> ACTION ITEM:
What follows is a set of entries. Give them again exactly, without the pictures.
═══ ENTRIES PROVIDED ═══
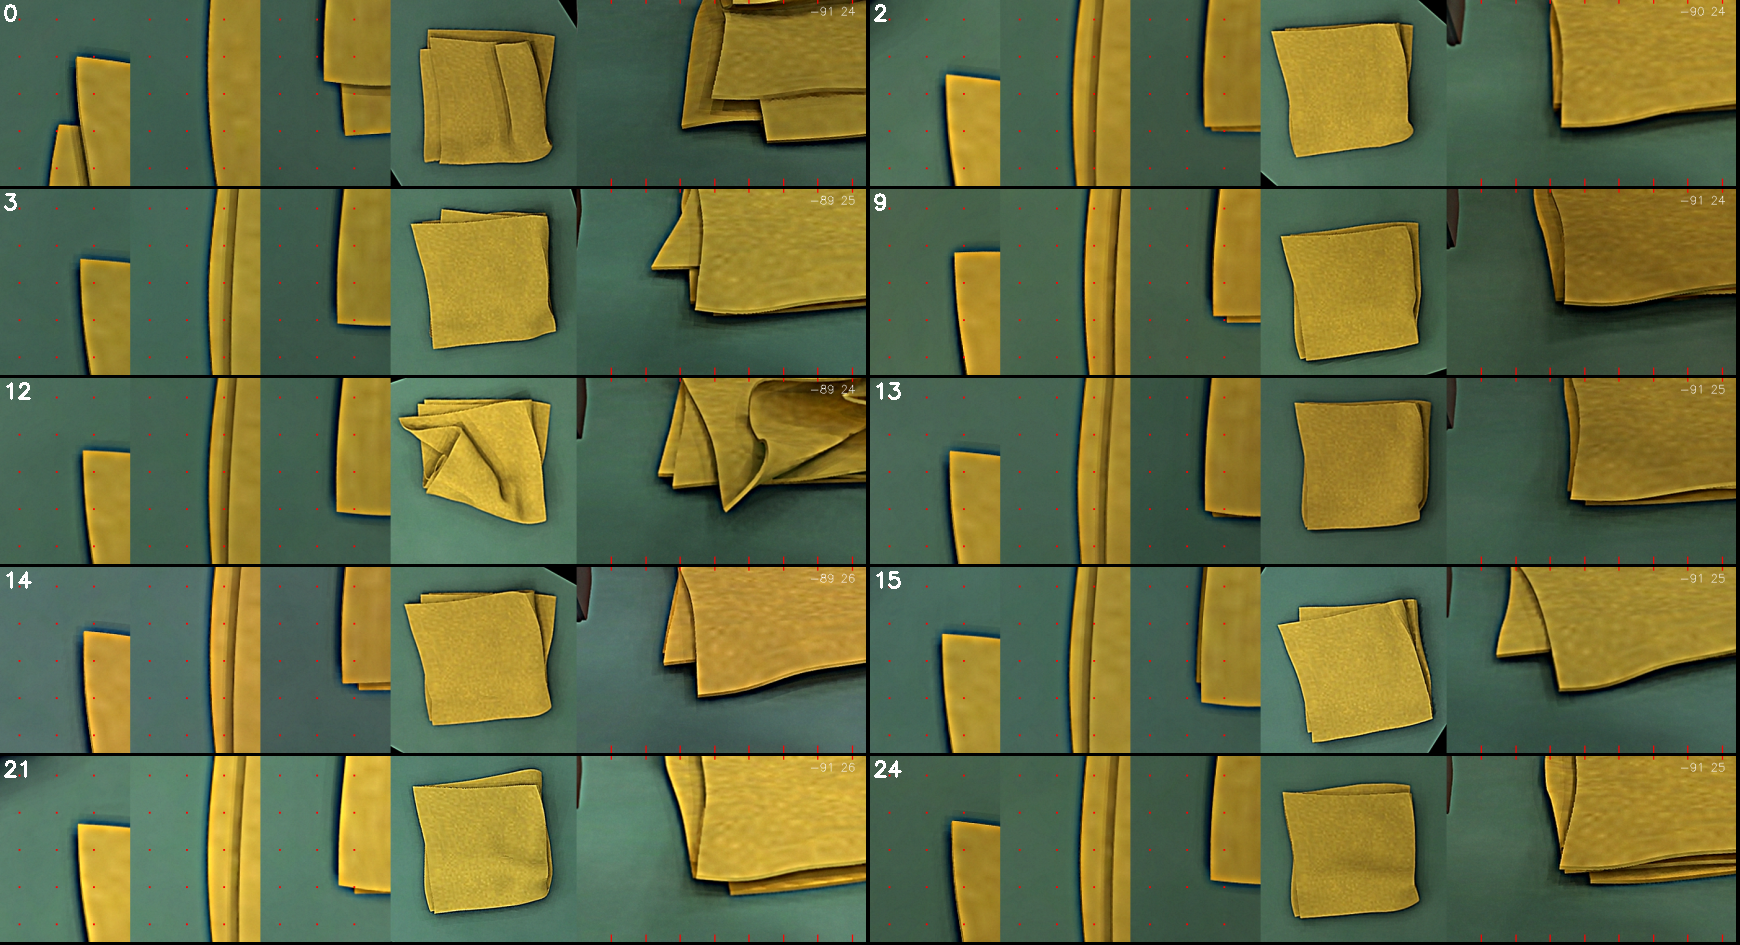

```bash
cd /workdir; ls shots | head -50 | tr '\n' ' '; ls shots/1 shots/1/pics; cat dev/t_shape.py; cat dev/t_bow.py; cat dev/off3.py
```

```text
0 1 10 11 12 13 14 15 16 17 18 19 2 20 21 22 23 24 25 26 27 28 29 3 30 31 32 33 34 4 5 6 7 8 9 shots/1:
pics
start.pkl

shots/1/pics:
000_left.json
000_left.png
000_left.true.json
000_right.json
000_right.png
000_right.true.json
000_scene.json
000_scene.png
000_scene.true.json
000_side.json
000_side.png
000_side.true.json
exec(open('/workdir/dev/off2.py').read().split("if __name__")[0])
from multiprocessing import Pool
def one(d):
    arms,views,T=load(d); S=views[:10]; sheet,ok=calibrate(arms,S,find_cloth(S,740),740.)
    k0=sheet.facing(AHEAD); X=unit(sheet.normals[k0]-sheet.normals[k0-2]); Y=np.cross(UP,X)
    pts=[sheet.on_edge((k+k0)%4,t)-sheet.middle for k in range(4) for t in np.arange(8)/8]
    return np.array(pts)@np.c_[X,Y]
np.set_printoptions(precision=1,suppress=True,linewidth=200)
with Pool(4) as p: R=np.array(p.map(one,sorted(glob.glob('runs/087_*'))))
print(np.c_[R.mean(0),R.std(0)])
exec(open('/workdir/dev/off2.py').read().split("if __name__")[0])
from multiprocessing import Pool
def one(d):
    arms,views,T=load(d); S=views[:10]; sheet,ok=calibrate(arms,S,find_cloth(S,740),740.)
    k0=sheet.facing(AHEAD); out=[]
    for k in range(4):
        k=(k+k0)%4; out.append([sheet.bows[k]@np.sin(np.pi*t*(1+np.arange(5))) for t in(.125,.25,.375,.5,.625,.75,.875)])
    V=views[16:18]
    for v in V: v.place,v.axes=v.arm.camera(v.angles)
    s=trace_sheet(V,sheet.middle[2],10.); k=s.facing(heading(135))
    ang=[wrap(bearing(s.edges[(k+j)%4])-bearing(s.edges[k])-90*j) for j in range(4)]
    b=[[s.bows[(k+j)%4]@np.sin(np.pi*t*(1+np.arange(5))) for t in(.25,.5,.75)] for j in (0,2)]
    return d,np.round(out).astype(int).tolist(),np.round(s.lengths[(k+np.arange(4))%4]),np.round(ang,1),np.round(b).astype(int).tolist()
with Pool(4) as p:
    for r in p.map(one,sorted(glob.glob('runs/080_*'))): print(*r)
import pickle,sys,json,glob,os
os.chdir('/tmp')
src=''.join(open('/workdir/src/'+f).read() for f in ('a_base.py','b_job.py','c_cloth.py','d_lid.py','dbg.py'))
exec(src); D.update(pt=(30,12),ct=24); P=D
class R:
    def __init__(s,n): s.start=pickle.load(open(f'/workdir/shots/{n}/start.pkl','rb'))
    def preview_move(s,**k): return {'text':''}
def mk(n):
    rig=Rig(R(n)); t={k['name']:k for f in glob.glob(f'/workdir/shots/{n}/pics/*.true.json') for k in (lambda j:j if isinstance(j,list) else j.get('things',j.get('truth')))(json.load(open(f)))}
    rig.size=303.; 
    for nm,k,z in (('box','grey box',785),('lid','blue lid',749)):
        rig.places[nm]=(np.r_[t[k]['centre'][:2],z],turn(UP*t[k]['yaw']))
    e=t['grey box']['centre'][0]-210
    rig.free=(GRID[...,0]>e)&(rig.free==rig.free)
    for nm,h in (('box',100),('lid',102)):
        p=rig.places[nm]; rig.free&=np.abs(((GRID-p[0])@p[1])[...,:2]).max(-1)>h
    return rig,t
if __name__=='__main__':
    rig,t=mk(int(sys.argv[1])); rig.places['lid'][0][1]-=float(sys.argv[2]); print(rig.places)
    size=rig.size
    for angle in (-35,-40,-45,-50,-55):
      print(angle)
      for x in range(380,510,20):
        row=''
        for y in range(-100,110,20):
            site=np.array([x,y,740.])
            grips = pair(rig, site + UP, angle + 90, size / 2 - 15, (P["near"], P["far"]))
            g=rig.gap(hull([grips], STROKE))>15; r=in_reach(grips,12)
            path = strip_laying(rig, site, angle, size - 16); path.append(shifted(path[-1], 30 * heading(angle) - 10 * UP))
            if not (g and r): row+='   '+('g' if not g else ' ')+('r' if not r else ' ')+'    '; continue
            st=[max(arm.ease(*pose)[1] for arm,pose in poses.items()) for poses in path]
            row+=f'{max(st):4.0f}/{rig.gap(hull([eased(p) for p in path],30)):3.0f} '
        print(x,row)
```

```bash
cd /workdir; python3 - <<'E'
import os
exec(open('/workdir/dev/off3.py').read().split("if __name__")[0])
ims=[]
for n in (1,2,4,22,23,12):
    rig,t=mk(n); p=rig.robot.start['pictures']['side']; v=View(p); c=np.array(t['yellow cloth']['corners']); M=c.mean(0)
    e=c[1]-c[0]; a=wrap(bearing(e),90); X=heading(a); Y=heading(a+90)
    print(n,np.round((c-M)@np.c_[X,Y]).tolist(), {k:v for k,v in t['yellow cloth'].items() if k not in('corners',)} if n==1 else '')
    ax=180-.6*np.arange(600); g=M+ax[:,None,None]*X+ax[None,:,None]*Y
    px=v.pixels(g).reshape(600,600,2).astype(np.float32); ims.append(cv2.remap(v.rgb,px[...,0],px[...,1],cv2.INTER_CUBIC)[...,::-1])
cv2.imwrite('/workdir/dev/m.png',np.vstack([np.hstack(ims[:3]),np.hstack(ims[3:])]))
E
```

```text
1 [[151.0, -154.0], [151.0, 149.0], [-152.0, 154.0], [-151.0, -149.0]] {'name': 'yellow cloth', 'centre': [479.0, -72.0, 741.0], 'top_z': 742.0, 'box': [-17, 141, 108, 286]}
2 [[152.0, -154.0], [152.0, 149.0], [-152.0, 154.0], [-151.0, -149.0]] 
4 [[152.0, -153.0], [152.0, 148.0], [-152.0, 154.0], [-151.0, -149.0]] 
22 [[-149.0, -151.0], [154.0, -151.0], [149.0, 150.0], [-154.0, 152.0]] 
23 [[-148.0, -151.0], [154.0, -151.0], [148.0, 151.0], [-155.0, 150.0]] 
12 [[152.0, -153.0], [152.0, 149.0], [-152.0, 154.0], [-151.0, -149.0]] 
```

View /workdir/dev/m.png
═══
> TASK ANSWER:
```bash
cd /workdir; ls shots | head -50 | tr '\n' ' '; ls shots/1 shots/1/pics; cat dev/t_shape.py; cat dev/t_bow.py; cat dev/off3.py
```

```text
0 1 10 11 12 13 14 15 16 17 18 19 2 20 21 22 23 24 25 26 27 28 29 3 30 31 32 33 34 4 5 6 7 8 9 shots/1:
pics
start.pkl

shots/1/pics:
000_left.json
000_left.png
000_left.true.json
000_right.json
000_right.png
000_right.true.json
000_scene.json
000_scene.png
000_scene.true.json
000_side.json
000_side.png
000_side.true.json
exec(open('/workdir/dev/off2.py').read().split("if __name__")[0])
from multiprocessing import Pool
def one(d):
    arms,views,T=load(d); S=views[:10]; sheet,ok=calibrate(arms,S,find_cloth(S,740),740.)
    k0=sheet.facing(AHEAD); X=unit(sheet.normals[k0]-sheet.normals[k0-2]); Y=np.cross(UP,X)
    pts=[sheet.on_edge((k+k0)%4,t)-sheet.middle for k in range(4) for t in np.arange(8)/8]
    return np.array(pts)@np.c_[X,Y]
np.set_printoptions(precision=1,suppress=True,linewidth=200)
with Pool(4) as p: R=np.array(p.map(one,sorted(glob.glob('runs/087_*'))))
print(np.c_[R.mean(0),R.std(0)])
exec(open('/workdir/dev/off2.py').read().split("if __name__")[0])
from multiprocessing import Pool
def one(d):
    arms,views,T=load(d); S=views[:10]; sheet,ok=calibrate(arms,S,find_cloth(S,740),740.)
    k0=sheet.facing(AHEAD); out=[]
    for k in range(4):
        k=(k+k0)%4; out.append([sheet.bows[k]@np.sin(np.pi*t*(1+np.arange(5))) for t in(.125,.25,.375,.5,.625,.75,.875)])
    V=views[16:18]
    for v in V: v.place,v.axes=v.arm.camera(v.angles)
    s=trace_sheet(V,sheet.middle[2],10.); k=s.facing(heading(135))
    ang=[wrap(bearing(s.edges[(k+j)%4])-bearing(s.edges[k])-90*j) for j in range(4)]
    b=[[s.bows[(k+j)%4]@np.sin(np.pi*t*(1+np.arange(5))) for t in(.25,.5,.75)] for j in (0,2)]
    return d,np.round(out).astype(int).tolist(),np.round(s.lengths[(k+np.arange(4))%4]),np.round(ang,1),np.round(b).astype(int).tolist()
with Pool(4) as p:
    for r in p.map(one,sorted(glob.glob('runs/080_*'))): print(*r)
import pickle,sys,json,glob,os
os.chdir('/tmp')
src=''.join(open('/workdir/src/'+f).read() for f in ('a_base.py','b_job.py','c_cloth.py','d_lid.py','dbg.py'))
exec(src); D.update(pt=(30,12),ct=24); P=D
class R:
    def __init__(s,n): s.start=pickle.load(open(f'/workdir/shots/{n}/start.pkl','rb'))
    def preview_move(s,**k): return {'text':''}
def mk(n):
    rig=Rig(R(n)); t={k['name']:k for f in glob.glob(f'/workdir/shots/{n}/pics/*.true.json') for k in (lambda j:j if isinstance(j,list) else j.get('things',j.get('truth')))(json.load(open(f)))}
    rig.size=303.; 
    for nm,k,z in (('box','grey box',785),('lid','blue lid',749)):
        rig.places[nm]=(np.r_[t[k]['centre'][:2],z],turn(UP*t[k]['yaw']))
    e=t['grey box']['centre'][0]-210
    rig.free=(GRID[...,0]>e)&(rig.free==rig.free)
    for nm,h in (('box',100),('lid',102)):
        p=rig.places[nm]; rig.free&=np.abs(((GRID-p[0])@p[1])[...,:2]).max(-1)>h
    return rig,t
if __name__=='__main__':
    rig,t=mk(int(sys.argv[1])); rig.places['lid'][0][1]-=float(sys.argv[2]); print(rig.places)
    size=rig.size
    for angle in (-35,-40,-45,-50,-55):
      print(angle)
      for x in range(380,510,20):
        row=''
        for y in range(-100,110,20):
            site=np.array([x,y,740.])
            grips = pair(rig, site + UP, angle + 90, size / 2 - 15, (P["near"], P["far"]))
            g=rig.gap(hull([grips], STROKE))>15; r=in_reach(grips,12)
            path = strip_laying(rig, site, angle, size - 16); path.append(shifted(path[-1], 30 * heading(angle) - 10 * UP))
            if not (g and r): row+='   '+('g' if not g else ' ')+('r' if not r else ' ')+'    '; continue
            st=[max(arm.ease(*pose)[1] for arm,pose in poses.items()) for poses in path]
            row+=f'{max(st):4.0f}/{rig.gap(hull([eased(p) for p in path],30)):3.0f} '
        print(x,row)
```

```bash
cd /workdir; python3 - <<'E'
import os
exec(open('/workdir/dev/off3.py').read().split("if __name__")[0])
ims=[]
for n in (1,2,4,22,23,12):
    rig,t=mk(n); p=rig.robot.start['pictures']['side']; v=View(p); c=np.array(t['yellow cloth']['corners']); M=c.mean(0)
    e=c[1]-c[0]; a=wrap(bearing(e),90); X=heading(a); Y=heading(a+90)
    print(n,np.round((c-M)@np.c_[X,Y]).tolist(), {k:v for k,v in t['yellow cloth'].items() if k not in('corners',)} if n==1 else '')
    ax=180-.6*np.arange(600); g=M+ax[:,None,None]*X+ax[None,:,None]*Y
    px=v.pixels(g).reshape(600,600,2).astype(np.float32); ims.append(cv2.remap(v.rgb,px[...,0],px[...,1],cv2.INTER_CUBIC)[...,::-1])
cv2.imwrite('/workdir/dev/m.png',np.vstack([np.hstack(ims[:3]),np.hstack(ims[3:])]))
E
```

```text
1 [[151.0, -154.0], [151.0, 149.0], [-152.0, 154.0], [-151.0, -149.0]] {'name': 'yellow cloth', 'centre': [479.0, -72.0, 741.0], 'top_z': 742.0, 'box': [-17, 141, 108, 286]}
2 [[152.0, -154.0], [152.0, 149.0], [-152.0, 154.0], [-151.0, -149.0]] 
4 [[152.0, -153.0], [152.0, 148.0], [-152.0, 154.0], [-151.0, -149.0]] 
22 [[-149.0, -151.0], [154.0, -151.0], [149.0, 150.0], [-154.0, 152.0]] 
23 [[-148.0, -151.0], [154.0, -151.0], [148.0, 151.0], [-155.0, 150.0]] 
12 [[152.0, -153.0], [152.0, 149.0], [-152.0, 154.0], [-151.0, -149.0]] 
```

View /workdir/dev/m.png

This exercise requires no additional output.